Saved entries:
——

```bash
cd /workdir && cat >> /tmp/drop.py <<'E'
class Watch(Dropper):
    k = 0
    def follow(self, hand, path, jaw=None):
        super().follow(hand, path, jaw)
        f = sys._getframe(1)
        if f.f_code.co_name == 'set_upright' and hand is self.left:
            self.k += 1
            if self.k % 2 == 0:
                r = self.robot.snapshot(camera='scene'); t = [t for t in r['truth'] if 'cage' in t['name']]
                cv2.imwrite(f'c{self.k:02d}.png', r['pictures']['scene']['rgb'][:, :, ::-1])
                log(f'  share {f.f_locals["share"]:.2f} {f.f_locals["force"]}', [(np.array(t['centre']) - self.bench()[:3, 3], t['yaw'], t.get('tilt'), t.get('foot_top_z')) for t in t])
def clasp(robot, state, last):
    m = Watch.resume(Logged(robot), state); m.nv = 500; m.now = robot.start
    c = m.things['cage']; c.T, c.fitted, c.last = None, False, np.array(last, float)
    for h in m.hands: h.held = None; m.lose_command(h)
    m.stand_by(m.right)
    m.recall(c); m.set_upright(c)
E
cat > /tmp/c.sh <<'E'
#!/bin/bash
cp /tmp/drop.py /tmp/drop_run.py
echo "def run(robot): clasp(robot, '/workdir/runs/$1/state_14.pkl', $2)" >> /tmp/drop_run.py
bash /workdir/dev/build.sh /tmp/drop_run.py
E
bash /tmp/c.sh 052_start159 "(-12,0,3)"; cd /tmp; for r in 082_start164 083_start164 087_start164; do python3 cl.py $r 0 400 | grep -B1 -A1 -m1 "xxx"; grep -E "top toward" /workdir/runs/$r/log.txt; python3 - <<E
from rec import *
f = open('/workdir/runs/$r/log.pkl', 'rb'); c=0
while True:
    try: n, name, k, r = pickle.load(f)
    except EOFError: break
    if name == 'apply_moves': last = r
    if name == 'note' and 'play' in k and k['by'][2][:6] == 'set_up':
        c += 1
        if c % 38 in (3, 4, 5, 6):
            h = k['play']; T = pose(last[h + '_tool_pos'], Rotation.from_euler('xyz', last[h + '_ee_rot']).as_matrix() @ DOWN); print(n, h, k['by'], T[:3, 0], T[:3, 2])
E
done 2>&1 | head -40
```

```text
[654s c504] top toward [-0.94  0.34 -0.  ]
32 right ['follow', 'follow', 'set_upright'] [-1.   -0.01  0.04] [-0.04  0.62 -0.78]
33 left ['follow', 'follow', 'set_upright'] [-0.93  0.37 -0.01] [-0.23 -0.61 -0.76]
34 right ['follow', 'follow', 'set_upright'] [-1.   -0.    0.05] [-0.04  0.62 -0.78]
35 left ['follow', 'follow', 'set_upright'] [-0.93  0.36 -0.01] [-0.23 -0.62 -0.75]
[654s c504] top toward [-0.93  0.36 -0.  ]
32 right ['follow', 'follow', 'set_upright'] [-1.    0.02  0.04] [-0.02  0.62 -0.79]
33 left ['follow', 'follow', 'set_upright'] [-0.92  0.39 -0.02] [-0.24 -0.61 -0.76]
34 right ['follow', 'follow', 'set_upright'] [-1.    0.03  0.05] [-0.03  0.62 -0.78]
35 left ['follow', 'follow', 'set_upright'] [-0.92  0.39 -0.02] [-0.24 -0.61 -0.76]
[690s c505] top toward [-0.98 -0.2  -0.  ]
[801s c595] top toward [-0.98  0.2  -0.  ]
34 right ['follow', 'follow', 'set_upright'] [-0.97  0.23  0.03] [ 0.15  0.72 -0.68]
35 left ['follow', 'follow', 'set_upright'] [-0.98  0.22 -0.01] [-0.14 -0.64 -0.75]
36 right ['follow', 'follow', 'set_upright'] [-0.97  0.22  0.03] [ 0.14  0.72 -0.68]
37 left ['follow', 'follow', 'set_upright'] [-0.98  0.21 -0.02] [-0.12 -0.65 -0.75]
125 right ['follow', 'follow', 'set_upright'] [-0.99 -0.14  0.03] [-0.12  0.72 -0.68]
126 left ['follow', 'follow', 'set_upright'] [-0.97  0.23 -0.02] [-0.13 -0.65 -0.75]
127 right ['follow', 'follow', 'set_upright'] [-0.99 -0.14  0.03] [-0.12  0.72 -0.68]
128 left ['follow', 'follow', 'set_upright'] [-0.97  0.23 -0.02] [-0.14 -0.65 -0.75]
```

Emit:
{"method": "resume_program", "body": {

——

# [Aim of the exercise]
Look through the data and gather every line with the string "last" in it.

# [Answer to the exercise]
def clasp(robot, state, last):
    c = m.things['cage']; c.T, c.fitted, c.last = None, False, np.array(last, float)
    if name == 'apply_moves': last = r
            h = k['play']; T = pose(last[h + '_tool_pos'], Rotation.from_euler('xyz', last[h + '_ee_rot']).as_matrix() @ DOWN); print(n, h, k['by'], T[:3, 0], T[:3, 2])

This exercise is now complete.